Пауза. Иван и Анатолий смотрят на Александру. Тело ее в шрамах, темных пятнах.
(Застегивая юбку.) Что нозд… Что ноздря… (Испуганно.) Ваша… Ой. Нет. В смысле: не стесняюсь. Вы же свои… Сейчас, ребятки… Оде-енусь. Наливайте. П-пуговка. Никак. (Говорит шепотом, как бы по секрету, а по лицу быстро-быстро текут слезы.) Это все старое… Давно не били. Ничего… Как на собаке… Медсестра я, знаю… Как было. Толя уведет на склад… Потом покормит… Наемся. А в барак вернусь… Так вот прямо… Вот так вот, так вот… так секли… Потом Толя опять придет, и они опять. Меточки эти… От папиросок. Сейчас, ребятки, сейчас. От прута. А как же им? Сексотка, думали. Правильно? Толя мне принесет – все им отдам. (Махнув рукой.) Перестали. Им стала отдавать, и перестали. Наливайте. Оделась.
Короткая пауза.
Что съем, то съем. Конечно… Толя помог. Выжила же… как-то. Придет. Покормит. (Погладила Анатолия по голове.) Сдохла бы с голоду. Правда. (Сердито возражая, как будто кто с ней спорит.) Изнасиловал, но потом-то сама… Правда же? Никто за руку не… (Опять быстро погладила Анатолия.) Конечно, помог.

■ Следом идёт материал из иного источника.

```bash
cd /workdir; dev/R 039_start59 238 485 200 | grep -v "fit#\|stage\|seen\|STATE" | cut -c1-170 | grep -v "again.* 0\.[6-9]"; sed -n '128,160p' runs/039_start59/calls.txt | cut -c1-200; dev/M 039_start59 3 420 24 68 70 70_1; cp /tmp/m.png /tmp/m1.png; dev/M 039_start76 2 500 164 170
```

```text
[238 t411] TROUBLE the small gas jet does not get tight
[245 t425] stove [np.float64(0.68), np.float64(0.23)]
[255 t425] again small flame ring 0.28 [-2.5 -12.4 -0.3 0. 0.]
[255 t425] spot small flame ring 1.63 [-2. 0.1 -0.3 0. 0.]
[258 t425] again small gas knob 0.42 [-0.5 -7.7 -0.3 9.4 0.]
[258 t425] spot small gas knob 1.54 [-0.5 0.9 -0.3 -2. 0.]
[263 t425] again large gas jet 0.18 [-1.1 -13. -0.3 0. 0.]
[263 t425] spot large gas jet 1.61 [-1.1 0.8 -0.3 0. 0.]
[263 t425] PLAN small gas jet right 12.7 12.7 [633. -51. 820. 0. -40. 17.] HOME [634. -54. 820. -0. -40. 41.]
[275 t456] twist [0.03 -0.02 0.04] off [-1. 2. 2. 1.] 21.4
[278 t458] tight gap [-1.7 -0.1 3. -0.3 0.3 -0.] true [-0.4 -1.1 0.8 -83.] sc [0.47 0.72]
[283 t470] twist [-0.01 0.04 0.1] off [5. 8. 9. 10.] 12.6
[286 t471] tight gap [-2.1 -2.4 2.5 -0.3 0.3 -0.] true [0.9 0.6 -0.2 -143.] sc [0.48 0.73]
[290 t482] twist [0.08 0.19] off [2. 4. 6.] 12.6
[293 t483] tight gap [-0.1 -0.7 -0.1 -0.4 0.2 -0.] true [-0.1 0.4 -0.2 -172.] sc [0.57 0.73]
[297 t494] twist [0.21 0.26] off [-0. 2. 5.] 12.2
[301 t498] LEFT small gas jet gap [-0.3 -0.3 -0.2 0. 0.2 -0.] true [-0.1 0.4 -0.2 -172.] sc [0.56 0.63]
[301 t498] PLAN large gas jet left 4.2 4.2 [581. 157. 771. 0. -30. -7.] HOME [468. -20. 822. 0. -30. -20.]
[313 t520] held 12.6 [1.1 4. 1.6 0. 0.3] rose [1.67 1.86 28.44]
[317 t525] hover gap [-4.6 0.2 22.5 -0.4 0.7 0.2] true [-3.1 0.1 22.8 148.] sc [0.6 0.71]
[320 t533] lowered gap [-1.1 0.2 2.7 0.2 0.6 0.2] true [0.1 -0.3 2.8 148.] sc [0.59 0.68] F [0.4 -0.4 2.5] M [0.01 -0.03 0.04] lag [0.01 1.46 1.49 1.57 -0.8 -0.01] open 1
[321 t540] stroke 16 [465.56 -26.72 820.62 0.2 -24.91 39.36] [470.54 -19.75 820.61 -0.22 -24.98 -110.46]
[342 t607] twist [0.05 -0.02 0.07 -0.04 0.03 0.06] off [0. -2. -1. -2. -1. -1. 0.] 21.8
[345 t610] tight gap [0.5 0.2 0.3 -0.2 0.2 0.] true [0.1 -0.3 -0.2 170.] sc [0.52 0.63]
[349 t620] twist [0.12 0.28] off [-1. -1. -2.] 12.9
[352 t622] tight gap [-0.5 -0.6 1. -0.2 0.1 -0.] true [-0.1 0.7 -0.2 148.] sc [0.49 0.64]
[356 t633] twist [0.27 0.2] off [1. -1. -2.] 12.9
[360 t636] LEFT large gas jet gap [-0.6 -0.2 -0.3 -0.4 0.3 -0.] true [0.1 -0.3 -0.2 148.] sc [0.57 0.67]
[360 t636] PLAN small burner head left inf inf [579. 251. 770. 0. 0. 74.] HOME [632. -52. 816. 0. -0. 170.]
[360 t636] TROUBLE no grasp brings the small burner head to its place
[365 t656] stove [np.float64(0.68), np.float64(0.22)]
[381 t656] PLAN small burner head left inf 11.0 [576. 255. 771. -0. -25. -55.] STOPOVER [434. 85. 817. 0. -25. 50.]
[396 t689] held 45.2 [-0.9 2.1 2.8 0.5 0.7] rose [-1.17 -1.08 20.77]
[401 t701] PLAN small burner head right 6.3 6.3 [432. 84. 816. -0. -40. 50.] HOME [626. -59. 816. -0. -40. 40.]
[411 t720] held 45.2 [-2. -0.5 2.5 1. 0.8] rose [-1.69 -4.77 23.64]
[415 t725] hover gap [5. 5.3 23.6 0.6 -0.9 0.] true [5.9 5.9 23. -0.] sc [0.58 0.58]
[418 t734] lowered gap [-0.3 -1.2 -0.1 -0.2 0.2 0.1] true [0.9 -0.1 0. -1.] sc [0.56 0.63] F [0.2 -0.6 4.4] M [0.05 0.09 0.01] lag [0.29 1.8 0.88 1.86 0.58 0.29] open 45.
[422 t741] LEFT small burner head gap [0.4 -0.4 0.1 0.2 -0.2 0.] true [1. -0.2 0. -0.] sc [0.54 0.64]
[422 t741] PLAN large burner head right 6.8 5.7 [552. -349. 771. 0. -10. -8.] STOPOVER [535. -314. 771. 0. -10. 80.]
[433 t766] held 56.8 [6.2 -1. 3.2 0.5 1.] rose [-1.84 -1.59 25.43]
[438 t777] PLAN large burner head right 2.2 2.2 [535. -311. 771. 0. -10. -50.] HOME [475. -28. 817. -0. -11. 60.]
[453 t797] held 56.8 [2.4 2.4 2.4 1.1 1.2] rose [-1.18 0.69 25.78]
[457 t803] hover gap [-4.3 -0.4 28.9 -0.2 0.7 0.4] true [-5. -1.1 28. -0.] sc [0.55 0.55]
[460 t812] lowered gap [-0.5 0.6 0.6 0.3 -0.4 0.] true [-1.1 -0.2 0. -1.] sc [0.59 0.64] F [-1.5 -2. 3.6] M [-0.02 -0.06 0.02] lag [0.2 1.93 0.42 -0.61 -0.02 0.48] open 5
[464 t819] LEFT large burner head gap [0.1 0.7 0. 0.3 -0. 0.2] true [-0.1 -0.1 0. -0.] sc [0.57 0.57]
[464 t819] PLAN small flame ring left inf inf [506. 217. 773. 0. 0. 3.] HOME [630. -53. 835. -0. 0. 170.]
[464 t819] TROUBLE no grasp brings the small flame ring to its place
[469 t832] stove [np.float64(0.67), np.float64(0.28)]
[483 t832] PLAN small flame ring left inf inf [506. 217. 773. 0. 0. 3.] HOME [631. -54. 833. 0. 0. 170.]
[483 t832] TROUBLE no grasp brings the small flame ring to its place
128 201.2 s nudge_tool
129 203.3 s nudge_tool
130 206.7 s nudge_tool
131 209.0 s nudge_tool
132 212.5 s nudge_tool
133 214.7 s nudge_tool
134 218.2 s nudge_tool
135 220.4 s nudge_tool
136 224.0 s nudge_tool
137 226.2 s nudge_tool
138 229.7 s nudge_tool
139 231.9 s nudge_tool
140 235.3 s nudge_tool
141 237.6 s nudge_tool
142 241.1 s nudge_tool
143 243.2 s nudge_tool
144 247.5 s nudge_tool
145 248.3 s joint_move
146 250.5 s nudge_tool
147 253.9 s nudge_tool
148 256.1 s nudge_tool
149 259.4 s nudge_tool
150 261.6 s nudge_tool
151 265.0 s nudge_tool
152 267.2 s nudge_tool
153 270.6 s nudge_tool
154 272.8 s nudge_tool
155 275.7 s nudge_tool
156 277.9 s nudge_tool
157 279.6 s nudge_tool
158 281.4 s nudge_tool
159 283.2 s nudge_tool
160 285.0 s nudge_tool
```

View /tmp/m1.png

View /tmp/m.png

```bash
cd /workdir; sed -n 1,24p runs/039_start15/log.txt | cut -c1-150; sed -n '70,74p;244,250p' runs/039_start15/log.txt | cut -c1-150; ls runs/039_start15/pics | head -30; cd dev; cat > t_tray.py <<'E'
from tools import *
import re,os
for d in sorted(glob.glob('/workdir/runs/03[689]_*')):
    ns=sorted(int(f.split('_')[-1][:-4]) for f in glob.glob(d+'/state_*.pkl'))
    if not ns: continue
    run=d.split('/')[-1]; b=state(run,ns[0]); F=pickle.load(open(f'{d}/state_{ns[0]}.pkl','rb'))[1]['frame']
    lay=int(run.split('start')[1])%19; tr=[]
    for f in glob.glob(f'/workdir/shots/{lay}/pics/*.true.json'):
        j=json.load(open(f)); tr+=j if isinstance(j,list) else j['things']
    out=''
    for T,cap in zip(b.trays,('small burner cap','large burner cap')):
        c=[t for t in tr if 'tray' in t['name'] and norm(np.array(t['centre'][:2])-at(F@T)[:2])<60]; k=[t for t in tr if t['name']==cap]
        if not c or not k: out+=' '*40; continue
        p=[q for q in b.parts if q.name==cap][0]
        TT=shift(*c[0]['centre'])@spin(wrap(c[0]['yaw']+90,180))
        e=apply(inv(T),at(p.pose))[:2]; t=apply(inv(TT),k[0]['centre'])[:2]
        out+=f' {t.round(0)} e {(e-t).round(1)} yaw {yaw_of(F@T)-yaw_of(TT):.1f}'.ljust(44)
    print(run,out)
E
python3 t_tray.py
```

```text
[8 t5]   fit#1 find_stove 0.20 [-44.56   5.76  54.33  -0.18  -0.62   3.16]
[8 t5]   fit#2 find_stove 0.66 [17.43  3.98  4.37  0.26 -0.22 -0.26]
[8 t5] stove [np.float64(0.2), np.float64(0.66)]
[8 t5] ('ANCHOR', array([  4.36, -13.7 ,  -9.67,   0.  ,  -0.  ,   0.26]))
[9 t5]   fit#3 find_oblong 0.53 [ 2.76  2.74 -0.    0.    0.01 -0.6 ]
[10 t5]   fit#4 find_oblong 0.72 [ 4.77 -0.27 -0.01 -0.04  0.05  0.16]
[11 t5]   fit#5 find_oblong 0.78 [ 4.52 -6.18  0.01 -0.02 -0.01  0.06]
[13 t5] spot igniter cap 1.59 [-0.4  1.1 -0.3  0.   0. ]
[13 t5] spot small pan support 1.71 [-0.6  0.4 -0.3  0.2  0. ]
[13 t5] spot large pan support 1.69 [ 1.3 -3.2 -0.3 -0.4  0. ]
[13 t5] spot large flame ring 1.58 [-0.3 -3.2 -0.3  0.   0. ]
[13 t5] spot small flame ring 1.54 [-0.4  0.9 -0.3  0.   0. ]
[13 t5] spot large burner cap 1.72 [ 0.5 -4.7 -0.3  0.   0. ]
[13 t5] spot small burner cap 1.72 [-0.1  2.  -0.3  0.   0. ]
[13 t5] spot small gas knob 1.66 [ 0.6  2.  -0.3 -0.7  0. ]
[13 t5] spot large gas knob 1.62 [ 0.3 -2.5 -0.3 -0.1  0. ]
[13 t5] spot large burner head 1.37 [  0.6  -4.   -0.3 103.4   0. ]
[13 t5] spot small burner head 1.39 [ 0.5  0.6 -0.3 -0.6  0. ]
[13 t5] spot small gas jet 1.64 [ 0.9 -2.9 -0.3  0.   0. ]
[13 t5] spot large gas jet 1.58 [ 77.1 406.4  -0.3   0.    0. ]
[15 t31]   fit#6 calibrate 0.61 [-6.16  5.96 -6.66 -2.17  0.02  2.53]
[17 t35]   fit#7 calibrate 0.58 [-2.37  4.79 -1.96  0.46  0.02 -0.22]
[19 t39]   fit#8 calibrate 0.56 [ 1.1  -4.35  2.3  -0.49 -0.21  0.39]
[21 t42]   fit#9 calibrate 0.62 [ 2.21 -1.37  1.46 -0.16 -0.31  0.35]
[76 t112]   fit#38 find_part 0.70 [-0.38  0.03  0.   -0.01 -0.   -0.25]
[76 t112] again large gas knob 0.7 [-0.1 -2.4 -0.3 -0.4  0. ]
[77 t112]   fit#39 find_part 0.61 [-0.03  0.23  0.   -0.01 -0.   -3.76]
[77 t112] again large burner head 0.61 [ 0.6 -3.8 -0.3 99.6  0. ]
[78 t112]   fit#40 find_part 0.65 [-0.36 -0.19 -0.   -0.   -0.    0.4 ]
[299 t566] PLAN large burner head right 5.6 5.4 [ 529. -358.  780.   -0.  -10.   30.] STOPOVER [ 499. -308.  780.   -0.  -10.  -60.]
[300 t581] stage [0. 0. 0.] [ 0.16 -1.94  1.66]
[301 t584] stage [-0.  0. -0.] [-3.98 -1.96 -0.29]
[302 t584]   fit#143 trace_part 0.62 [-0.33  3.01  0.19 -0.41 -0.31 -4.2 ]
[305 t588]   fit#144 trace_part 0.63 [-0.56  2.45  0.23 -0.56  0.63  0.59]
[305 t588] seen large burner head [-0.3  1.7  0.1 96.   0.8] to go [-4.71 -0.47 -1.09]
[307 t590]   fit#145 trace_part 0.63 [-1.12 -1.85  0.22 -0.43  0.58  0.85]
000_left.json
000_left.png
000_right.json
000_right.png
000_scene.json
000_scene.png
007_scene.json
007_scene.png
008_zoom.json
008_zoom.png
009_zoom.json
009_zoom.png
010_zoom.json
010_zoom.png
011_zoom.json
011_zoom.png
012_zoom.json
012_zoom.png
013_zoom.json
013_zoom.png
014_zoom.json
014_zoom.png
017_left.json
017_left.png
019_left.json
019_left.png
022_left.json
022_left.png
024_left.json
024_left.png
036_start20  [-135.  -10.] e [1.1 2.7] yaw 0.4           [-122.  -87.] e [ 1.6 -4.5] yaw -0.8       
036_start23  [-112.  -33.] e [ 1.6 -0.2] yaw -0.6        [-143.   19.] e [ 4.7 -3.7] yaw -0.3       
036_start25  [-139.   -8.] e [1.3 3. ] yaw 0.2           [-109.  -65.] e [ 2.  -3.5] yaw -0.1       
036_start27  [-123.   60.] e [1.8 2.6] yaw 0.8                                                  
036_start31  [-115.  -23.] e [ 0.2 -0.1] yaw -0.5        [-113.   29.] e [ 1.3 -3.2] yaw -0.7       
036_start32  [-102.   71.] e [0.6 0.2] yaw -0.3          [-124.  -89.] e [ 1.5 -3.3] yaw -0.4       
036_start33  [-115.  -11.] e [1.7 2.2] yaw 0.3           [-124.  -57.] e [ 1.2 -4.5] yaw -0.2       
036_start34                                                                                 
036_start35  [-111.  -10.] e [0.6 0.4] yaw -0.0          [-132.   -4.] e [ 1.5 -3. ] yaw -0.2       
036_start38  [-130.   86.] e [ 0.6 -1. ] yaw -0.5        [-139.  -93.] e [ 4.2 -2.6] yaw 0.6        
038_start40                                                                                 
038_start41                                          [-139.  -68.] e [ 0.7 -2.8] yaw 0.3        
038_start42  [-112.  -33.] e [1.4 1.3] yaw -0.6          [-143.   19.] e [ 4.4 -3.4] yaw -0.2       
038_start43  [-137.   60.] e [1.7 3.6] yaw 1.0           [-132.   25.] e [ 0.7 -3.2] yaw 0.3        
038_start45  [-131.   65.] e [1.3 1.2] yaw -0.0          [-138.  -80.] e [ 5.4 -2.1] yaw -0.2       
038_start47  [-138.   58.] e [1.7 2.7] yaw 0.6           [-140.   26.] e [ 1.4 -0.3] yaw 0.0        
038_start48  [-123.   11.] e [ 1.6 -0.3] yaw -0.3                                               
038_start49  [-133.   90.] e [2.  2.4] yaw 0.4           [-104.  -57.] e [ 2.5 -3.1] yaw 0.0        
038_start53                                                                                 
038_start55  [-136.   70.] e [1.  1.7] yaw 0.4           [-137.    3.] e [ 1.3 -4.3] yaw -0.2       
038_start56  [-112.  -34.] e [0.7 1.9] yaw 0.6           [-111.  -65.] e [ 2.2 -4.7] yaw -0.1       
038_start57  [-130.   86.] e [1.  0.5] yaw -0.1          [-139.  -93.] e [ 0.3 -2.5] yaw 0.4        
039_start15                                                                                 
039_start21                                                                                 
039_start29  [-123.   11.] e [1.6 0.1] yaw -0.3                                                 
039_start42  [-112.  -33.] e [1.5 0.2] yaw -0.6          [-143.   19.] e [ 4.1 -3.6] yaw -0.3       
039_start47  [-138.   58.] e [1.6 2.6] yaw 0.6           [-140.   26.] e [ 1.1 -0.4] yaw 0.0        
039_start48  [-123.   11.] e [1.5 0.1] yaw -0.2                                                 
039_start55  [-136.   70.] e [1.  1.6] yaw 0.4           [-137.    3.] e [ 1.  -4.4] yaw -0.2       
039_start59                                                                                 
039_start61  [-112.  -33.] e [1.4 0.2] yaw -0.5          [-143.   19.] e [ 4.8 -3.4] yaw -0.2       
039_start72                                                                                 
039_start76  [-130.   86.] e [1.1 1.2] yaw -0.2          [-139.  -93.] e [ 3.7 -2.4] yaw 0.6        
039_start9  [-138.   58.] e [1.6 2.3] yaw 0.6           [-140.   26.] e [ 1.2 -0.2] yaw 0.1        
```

Александра покачнулась, медленно стала заваливаться на пол. Ее подхватывают, кладут на кровать. Ребенка Анатолий берет на руки. Александра, закрыв глаза, устало взмахивает рукой, словно продолжая объяснять. Анатолий, прижав к себе утихшего ребенка, растерянно смотрит на Александру, на Ивана и плачет, плачет, плачет, не роняя ни звука.
Картина пятая
Перед печкой на корточках сидит Светка. Смотрит на пламя. Входит Дарья.
Дарья. Гляди там. Головешка выпадет – спалим избу. Убегли эти… тимуровцы?
Светка. Убегли.
Дарья. Глаз да глаз за ними… Утимурят че-нить к такой-то матери – голышом в город подадимся. Стоко лет жили, никакой помощи от них, токо уезжать наладились – здра-асьте! Нарисовались. Ну дак че? Завтра полуторка в город идет, с ей и поедем. Слышь, Светка? Они по избе тут не шарились? (Грозит пальцем.) Воды натаскать да печку истопить – это они для блезиру. Точно. Митька ж бандюга известный. Точно че-нить свистануть решил. Взял и свистнул. Поглядеть бы надо по углам, завтра поздно будет. В тайгу убегут – ищи-свищи. (Помолчав.) А ну их к ляду. Было бы что брать… Стены все одно с собой не потащишь. (Присмотревшись к Светке.) Света, ты что? Э, девка, что ты?
Светка. Там. (Показывает в печку.)
Дарья. Что там? Что с тобой?
Светка. Бог горит.
Дарья. А? (Увидев пустую божницу.) Господи! Господи! Икону сожгли! Ах ты!.. Ах ты!.. ну я им счас… Все бошки порасшибаю!.. (Собирается. Надевает сапоги, хватает ухват.)
Светка. А ребеночек не горит.
Дарья (бросает ухват). Куда бежать-то, где искать? К отцу, к парторгу ихнему, дак сам хуже собаки. Так, скажет, и надо, еще и справку отберут. (Плачет.) Это что за люди такие?! Это разве русские люди? Это ж засранцы, а не люди. Всю войну с ей прожили, с родненькой. Помолишься, и вроде опять живая, опять бежишь. Засранцы и есть, по-другому не скажешь. (Сердито.) Прикрой-ка уши, щас я их отметелю, отматерю за милу душу.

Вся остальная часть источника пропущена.